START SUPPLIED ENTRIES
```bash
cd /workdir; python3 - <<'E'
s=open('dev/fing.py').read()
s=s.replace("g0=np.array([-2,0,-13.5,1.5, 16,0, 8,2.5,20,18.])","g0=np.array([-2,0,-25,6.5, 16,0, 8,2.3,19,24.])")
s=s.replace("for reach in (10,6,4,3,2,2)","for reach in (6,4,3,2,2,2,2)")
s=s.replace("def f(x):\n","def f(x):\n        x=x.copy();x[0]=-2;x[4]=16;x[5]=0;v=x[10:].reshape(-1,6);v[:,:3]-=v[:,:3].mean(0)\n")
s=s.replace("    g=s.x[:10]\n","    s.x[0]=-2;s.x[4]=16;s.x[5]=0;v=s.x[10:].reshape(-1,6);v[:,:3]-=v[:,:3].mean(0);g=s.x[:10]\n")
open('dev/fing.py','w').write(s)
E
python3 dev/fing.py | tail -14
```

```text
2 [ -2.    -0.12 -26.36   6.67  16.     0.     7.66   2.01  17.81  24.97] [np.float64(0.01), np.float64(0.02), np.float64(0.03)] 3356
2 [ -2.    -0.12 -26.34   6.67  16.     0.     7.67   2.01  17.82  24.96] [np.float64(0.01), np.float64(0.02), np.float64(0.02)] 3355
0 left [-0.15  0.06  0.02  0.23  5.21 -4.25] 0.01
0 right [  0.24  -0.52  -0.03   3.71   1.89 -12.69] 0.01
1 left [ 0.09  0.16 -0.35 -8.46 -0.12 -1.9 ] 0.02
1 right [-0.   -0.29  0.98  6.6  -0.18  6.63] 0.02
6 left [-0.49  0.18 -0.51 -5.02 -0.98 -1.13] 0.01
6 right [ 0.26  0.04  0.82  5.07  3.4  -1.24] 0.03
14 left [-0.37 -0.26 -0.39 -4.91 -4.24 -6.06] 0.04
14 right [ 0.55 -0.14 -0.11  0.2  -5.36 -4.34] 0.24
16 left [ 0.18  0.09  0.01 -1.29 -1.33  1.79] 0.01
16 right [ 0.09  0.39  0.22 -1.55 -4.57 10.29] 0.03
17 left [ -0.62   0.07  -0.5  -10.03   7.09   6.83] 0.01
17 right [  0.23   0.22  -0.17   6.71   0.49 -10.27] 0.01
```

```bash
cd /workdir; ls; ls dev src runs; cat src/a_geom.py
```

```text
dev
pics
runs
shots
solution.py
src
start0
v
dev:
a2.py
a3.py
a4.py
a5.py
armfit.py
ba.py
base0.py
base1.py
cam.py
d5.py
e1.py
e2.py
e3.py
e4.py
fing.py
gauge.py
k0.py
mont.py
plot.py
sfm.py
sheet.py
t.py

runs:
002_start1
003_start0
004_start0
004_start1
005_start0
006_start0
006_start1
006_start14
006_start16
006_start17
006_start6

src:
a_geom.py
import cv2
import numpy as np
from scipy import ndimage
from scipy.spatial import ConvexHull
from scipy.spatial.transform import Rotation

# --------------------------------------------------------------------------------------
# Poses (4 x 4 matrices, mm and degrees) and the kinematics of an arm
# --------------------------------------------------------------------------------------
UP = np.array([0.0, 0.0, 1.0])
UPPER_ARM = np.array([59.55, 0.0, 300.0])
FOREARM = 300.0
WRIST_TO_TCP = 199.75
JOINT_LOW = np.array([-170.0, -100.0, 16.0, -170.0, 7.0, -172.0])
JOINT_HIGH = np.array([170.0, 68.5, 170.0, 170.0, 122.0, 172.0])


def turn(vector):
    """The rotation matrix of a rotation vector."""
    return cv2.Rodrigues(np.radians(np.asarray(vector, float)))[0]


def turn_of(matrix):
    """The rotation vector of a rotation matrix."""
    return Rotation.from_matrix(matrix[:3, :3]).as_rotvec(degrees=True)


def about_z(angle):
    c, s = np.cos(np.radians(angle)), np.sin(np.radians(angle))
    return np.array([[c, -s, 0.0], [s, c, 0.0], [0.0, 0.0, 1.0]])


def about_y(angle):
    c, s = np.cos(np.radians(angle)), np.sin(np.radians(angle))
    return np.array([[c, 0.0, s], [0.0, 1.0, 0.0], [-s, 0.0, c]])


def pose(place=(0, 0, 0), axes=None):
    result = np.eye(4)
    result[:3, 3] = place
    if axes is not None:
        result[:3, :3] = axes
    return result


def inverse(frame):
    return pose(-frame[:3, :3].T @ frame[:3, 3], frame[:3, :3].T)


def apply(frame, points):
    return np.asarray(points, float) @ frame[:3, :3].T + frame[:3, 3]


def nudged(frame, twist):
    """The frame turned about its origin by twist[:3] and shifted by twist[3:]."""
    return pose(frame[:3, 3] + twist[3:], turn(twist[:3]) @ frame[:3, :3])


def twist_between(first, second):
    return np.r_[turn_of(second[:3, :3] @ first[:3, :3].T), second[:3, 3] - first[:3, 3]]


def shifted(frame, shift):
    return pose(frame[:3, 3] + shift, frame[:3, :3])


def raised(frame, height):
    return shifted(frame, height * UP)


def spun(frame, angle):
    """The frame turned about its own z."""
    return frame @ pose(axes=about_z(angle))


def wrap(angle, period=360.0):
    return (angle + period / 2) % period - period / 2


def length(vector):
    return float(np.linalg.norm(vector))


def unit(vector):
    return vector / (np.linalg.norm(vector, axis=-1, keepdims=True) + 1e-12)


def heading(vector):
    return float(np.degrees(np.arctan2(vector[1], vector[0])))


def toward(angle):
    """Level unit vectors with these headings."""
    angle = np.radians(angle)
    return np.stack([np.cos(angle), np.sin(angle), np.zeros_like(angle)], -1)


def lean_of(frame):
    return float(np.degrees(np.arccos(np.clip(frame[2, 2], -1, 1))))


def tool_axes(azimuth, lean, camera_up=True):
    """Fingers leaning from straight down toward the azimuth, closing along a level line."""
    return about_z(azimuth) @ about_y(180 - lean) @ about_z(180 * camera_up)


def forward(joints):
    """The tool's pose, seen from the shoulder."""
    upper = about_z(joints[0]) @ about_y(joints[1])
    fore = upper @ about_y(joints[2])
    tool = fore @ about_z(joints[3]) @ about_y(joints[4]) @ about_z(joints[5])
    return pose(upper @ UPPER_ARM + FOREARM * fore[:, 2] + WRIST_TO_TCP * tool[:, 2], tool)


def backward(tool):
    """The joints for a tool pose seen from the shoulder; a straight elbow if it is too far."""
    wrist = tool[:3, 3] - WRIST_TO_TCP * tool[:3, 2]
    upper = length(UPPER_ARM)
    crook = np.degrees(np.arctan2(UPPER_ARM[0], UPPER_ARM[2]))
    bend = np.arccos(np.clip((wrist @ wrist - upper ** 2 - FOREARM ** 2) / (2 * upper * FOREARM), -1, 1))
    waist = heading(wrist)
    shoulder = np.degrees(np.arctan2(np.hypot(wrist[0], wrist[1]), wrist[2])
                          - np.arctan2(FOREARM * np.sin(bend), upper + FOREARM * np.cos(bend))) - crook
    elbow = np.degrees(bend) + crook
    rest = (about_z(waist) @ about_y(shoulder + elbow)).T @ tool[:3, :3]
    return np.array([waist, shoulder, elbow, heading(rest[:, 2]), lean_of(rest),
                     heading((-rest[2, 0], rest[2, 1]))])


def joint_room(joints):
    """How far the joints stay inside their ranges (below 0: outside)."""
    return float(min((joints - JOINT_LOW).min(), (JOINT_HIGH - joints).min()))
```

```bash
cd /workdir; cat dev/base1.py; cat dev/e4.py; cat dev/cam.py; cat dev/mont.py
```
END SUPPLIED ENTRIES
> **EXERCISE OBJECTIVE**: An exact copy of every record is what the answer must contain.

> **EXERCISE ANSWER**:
```bash
cd /workdir; python3 - <<'E'
s=open('dev/fing.py').read()
s=s.replace("g0=np.array([-2,0,-13.5,1.5, 16,0, 8,2.5,20,18.])","g0=np.array([-2,0,-25,6.5, 16,0, 8,2.3,19,24.])")
s=s.replace("for reach in (10,6,4,3,2,2)","for reach in (6,4,3,2,2,2,2)")
s=s.replace("def f(x):\n","def f(x):\n        x=x.copy();x[0]=-2;x[4]=16;x[5]=0;v=x[10:].reshape(-1,6);v[:,:3]-=v[:,:3].mean(0)\n")
s=s.replace("    g=s.x[:10]\n","    s.x[0]=-2;s.x[4]=16;s.x[5]=0;v=s.x[10:].reshape(-1,6);v[:,:3]-=v[:,:3].mean(0);g=s.x[:10]\n")
open('dev/fing.py','w').write(s)
E
python3 dev/fing.py | tail -14
```

```text
2 [ -2.    -0.12 -26.36   6.67  16.     0.     7.66   2.01  17.81  24.97] [np.float64(0.01), np.float64(0.02), np.float64(0.03)] 3356
2 [ -2.    -0.12 -26.34   6.67  16.     0.     7.67   2.01  17.82  24.96] [np.float64(0.01), np.float64(0.02), np.float64(0.02)] 3355
0 left [-0.15  0.06  0.02  0.23  5.21 -4.25] 0.01
0 right [  0.24  -0.52  -0.03   3.71   1.89 -12.69] 0.01
1 left [ 0.09  0.16 -0.35 -8.46 -0.12 -1.9 ] 0.02
1 right [-0.   -0.29  0.98  6.6  -0.18  6.63] 0.02
6 left [-0.49  0.18 -0.51 -5.02 -0.98 -1.13] 0.01
6 right [ 0.26  0.04  0.82  5.07  3.4  -1.24] 0.03
14 left [-0.37 -0.26 -0.39 -4.91 -4.24 -6.06] 0.04
14 right [ 0.55 -0.14 -0.11  0.2  -5.36 -4.34] 0.24
16 left [ 0.18  0.09  0.01 -1.29 -1.33  1.79] 0.01
16 right [ 0.09  0.39  0.22 -1.55 -4.57 10.29] 0.03
17 left [ -0.62   0.07  -0.5  -10.03   7.09   6.83] 0.01
17 right [  0.23   0.22  -0.17   6.71   0.49 -10.27] 0.01
```

```bash
cd /workdir; ls; ls dev src runs; cat src/a_geom.py
```

```text
dev
pics
runs
shots
solution.py
src
start0
v
dev:
a2.py
a3.py
a4.py
a5.py
armfit.py
ba.py
base0.py
base1.py
cam.py
d5.py
e1.py
e2.py
e3.py
e4.py
fing.py
gauge.py
k0.py
mont.py
plot.py
sfm.py
sheet.py
t.py

runs:
002_start1
003_start0
004_start0
004_start1
005_start0
006_start0
006_start1
006_start14
006_start16
006_start17
006_start6

src:
a_geom.py
import cv2
import numpy as np
from scipy import ndimage
from scipy.spatial import ConvexHull
from scipy.spatial.transform import Rotation

# --------------------------------------------------------------------------------------
# Poses (4 x 4 matrices, mm and degrees) and the kinematics of an arm
# --------------------------------------------------------------------------------------
UP = np.array([0.0, 0.0, 1.0])
UPPER_ARM = np.array([59.55, 0.0, 300.0])
FOREARM = 300.0
WRIST_TO_TCP = 199.75
JOINT_LOW = np.array([-170.0, -100.0, 16.0, -170.0, 7.0, -172.0])
JOINT_HIGH = np.array([170.0, 68.5, 170.0, 170.0, 122.0, 172.0])


def turn(vector):
    """The rotation matrix of a rotation vector."""
    return cv2.Rodrigues(np.radians(np.asarray(vector, float)))[0]


def turn_of(matrix):
    """The rotation vector of a rotation matrix."""
    return Rotation.from_matrix(matrix[:3, :3]).as_rotvec(degrees=True)


def about_z(angle):
    c, s = np.cos(np.radians(angle)), np.sin(np.radians(angle))
    return np.array([[c, -s, 0.0], [s, c, 0.0], [0.0, 0.0, 1.0]])


def about_y(angle):
    c, s = np.cos(np.radians(angle)), np.sin(np.radians(angle))
    return np.array([[c, 0.0, s], [0.0, 1.0, 0.0], [-s, 0.0, c]])


def pose(place=(0, 0, 0), axes=None):
    result = np.eye(4)
    result[:3, 3] = place
    if axes is not None:
        result[:3, :3] = axes
    return result


def inverse(frame):
    return pose(-frame[:3, :3].T @ frame[:3, 3], frame[:3, :3].T)


def apply(frame, points):
    return np.asarray(points, float) @ frame[:3, :3].T + frame[:3, 3]


def nudged(frame, twist):
    """The frame turned about its origin by twist[:3] and shifted by twist[3:]."""
    return pose(frame[:3, 3] + twist[3:], turn(twist[:3]) @ frame[:3, :3])


def twist_between(first, second):
    return np.r_[turn_of(second[:3, :3] @ first[:3, :3].T), second[:3, 3] - first[:3, 3]]


def shifted(frame, shift):
    return pose(frame[:3, 3] + shift, frame[:3, :3])


def raised(frame, height):
    return shifted(frame, height * UP)


def spun(frame, angle):
    """The frame turned about its own z."""
    return frame @ pose(axes=about_z(angle))


def wrap(angle, period=360.0):
    return (angle + period / 2) % period - period / 2


def length(vector):
    return float(np.linalg.norm(vector))


def unit(vector):
    return vector / (np.linalg.norm(vector, axis=-1, keepdims=True) + 1e-12)


def heading(vector):
    return float(np.degrees(np.arctan2(vector[1], vector[0])))


def toward(angle):
    """Level unit vectors with these headings."""
    angle = np.radians(angle)
    return np.stack([np.cos(angle), np.sin(angle), np.zeros_like(angle)], -1)


def lean_of(frame):
    return float(np.degrees(np.arccos(np.clip(frame[2, 2], -1, 1))))


def tool_axes(azimuth, lean, camera_up=True):
    """Fingers leaning from straight down toward the azimuth, closing along a level line."""
    return about_z(azimuth) @ about_y(180 - lean) @ about_z(180 * camera_up)


def forward(joints):
    """The tool's pose, seen from the shoulder."""
    upper = about_z(joints[0]) @ about_y(joints[1])
    fore = upper @ about_y(joints[2])
    tool = fore @ about_z(joints[3]) @ about_y(joints[4]) @ about_z(joints[5])
    return pose(upper @ UPPER_ARM + FOREARM * fore[:, 2] + WRIST_TO_TCP * tool[:, 2], tool)


def backward(tool):
    """The joints for a tool pose seen from the shoulder; a straight elbow if it is too far."""
    wrist = tool[:3, 3] - WRIST_TO_TCP * tool[:3, 2]
    upper = length(UPPER_ARM)
    crook = np.degrees(np.arctan2(UPPER_ARM[0], UPPER_ARM[2]))
    bend = np.arccos(np.clip((wrist @ wrist - upper ** 2 - FOREARM ** 2) / (2 * upper * FOREARM), -1, 1))
    waist = heading(wrist)
    shoulder = np.degrees(np.arctan2(np.hypot(wrist[0], wrist[1]), wrist[2])
                          - np.arctan2(FOREARM * np.sin(bend), upper + FOREARM * np.cos(bend))) - crook
    elbow = np.degrees(bend) + crook
    rest = (about_z(waist) @ about_y(shoulder + elbow)).T @ tool[:3, :3]
    return np.array([waist, shoulder, elbow, heading(rest[:, 2]), lean_of(rest),
                     heading((-rest[2, 0], rest[2, 1]))])


def joint_room(joints):
    """How far the joints stay inside their ranges (below 0: outside)."""
    return float(min((joints - JOINT_LOW).min(), (JOINT_HIGH - joints).min()))
```

```bash
cd /workdir; cat dev/base1.py; cat dev/e4.py; cat dev/cam.py; cat dev/mont.py
```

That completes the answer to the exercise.